New 'bounce back loans' – help for small businesses & income support for those missing out elsewhere

Small businesses struggling due to the coronavirus can now apply for a new 100% state-backed loan worth up to £50,000, with no interest charged or repayments needed in the first 12 months. Here we take you through the loans, bank by bank, and how they can be used to provide income support for those who aren't covered by other schemes – plus the Treasury answers your questions. 

The Bounce Back Loan Scheme has been launched because of fears small businesses can't access coronavirus funding quickly enough. While we don't normally cover business loans, Martin's made an exception here, because he believes it provides a potentially useful backdoor support system for those who have fallen through the gaps of other measures. For example, if you're self-employed but don't qualify for the Self-Employment Income Support Scheme, or for limited company directors (see Martin’s limited company directors' help video too).

The info below is the latest we have as of 8pm on Tuesday 5 May. However, this is a developing story that we'll keep updating as more info comes in. Please let us know if you have any queries about the guide. 

How do bounce back loans work?

Bounce back loans are separate from the Coronavirus Business Interruption Loan Scheme, which is for larger amounts, but not 100% state-guaranteed. If you've already applied to that you can apply to have it switched to this scheme if you prefer. 
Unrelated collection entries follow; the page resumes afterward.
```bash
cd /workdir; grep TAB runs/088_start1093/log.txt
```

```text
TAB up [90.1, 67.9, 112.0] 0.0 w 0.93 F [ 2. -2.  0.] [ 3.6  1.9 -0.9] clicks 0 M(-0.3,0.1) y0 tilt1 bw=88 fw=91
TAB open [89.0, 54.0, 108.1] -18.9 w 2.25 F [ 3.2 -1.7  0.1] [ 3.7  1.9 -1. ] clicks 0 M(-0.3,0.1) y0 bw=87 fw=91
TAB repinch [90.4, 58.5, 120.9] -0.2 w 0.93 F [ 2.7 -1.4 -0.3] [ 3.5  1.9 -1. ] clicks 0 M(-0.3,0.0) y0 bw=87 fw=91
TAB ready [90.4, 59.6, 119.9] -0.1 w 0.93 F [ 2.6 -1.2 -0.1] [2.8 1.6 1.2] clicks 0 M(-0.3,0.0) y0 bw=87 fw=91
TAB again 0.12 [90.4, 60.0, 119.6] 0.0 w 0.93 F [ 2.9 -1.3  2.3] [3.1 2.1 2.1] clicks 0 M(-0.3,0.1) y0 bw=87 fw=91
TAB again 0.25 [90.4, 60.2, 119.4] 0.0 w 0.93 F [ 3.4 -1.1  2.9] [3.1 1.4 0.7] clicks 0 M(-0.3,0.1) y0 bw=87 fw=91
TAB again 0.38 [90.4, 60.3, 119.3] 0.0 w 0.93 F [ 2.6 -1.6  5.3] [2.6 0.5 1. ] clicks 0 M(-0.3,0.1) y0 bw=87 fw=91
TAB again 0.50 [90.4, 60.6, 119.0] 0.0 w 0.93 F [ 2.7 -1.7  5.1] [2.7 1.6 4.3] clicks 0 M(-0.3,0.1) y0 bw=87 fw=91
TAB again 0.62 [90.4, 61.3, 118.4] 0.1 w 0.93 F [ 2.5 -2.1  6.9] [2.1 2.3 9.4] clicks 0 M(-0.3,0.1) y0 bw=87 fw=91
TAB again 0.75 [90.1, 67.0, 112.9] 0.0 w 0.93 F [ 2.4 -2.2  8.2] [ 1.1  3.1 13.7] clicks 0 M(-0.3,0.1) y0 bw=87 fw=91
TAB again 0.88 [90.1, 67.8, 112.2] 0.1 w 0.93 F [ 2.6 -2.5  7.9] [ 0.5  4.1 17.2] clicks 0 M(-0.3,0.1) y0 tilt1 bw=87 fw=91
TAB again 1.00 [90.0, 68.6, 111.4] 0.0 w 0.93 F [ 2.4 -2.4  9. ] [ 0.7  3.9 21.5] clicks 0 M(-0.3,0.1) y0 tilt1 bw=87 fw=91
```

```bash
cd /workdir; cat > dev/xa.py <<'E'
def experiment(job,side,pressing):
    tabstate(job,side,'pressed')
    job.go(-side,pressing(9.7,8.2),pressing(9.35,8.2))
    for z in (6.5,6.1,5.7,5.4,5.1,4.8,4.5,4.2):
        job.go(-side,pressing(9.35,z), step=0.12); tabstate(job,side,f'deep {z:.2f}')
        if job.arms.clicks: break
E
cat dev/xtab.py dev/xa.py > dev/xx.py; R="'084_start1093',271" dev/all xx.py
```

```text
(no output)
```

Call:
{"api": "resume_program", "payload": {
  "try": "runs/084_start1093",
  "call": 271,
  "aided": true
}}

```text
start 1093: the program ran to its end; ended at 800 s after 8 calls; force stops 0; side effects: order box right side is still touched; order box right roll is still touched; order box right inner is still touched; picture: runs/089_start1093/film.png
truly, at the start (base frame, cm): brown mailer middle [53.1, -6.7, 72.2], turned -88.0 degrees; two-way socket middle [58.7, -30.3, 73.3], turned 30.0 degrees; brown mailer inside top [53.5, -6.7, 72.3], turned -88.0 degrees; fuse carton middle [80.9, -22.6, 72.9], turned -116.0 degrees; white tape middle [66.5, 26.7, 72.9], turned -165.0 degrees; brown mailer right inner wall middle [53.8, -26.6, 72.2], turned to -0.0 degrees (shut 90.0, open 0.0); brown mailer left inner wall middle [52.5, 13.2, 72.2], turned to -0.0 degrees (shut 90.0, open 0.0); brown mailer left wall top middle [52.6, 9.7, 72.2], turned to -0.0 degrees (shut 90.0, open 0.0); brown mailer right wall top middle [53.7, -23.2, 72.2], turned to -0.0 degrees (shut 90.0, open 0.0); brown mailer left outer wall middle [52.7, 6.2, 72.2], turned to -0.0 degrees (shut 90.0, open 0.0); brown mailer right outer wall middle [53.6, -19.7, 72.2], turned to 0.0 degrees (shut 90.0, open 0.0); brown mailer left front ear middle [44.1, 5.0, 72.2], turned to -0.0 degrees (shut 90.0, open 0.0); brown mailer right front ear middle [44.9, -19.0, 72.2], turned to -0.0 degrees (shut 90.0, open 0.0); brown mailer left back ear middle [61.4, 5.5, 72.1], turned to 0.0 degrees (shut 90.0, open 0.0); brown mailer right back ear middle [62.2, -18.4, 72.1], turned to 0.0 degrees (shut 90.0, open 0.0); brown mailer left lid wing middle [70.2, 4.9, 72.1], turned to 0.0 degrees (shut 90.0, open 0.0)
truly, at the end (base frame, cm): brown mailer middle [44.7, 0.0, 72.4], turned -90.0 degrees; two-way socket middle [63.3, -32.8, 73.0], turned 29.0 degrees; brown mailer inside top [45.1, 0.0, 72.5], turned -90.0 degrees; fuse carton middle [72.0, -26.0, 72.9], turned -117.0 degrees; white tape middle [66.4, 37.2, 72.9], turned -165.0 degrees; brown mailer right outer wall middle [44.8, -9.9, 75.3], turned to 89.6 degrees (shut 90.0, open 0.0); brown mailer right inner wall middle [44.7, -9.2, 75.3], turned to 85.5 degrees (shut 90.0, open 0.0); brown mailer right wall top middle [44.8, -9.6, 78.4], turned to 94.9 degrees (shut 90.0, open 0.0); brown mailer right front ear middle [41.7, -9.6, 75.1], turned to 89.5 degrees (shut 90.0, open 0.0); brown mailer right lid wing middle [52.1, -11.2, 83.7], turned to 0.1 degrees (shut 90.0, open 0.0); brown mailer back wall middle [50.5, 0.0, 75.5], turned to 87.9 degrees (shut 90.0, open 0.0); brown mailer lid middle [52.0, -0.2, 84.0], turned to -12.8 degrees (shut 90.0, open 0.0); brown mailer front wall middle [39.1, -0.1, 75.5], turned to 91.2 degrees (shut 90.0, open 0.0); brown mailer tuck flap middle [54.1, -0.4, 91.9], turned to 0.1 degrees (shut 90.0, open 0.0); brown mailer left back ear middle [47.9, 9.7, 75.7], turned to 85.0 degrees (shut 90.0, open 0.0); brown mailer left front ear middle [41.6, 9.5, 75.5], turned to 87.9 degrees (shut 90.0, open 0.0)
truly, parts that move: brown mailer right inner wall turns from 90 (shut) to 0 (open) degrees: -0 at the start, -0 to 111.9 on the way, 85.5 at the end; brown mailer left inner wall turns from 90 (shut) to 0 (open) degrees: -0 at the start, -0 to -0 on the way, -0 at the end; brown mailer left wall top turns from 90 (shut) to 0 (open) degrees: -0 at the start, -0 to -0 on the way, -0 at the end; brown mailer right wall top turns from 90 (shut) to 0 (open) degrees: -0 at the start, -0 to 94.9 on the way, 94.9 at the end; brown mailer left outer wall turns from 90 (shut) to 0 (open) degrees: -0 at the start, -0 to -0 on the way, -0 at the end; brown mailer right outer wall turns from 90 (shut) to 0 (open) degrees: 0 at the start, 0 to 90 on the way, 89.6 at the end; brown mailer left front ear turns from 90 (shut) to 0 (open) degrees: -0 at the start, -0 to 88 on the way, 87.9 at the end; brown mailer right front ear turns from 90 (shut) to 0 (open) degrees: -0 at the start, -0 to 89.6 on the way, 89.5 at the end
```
Here's what you need to know about bounce back loans:

  • You can borrow between £2,000 and £50,000. Though the amount is capped at 25% of your total turnover (usually for calendar year 2019, or new businesses can estimate).

  • No interest will be charged and no repayments will need to be made in the first 12 months.  

  • After 12 months, all banks will charge a fixed 2.5% annual interest. This is far cheaper than a typical personal loan. 

  • You can repay the loan early without penalty. Or with some banks you can part-repay or overpay.      

  • The loans are set up to last for six years. So that's a year interest-free and the rest at 2.5%. However, as you can repay at any time that gives you flexibility, of course, the sooner you repay once interest is charged, the smaller the overall cost.

  • The loans are unsecured. While this sounds bad, it's actually good. Secured loans include mortgages, where they can take your home if you don't repay. Here you don’t give security (the Government does) so it's far more difficult for them to take your assets if you can't repay.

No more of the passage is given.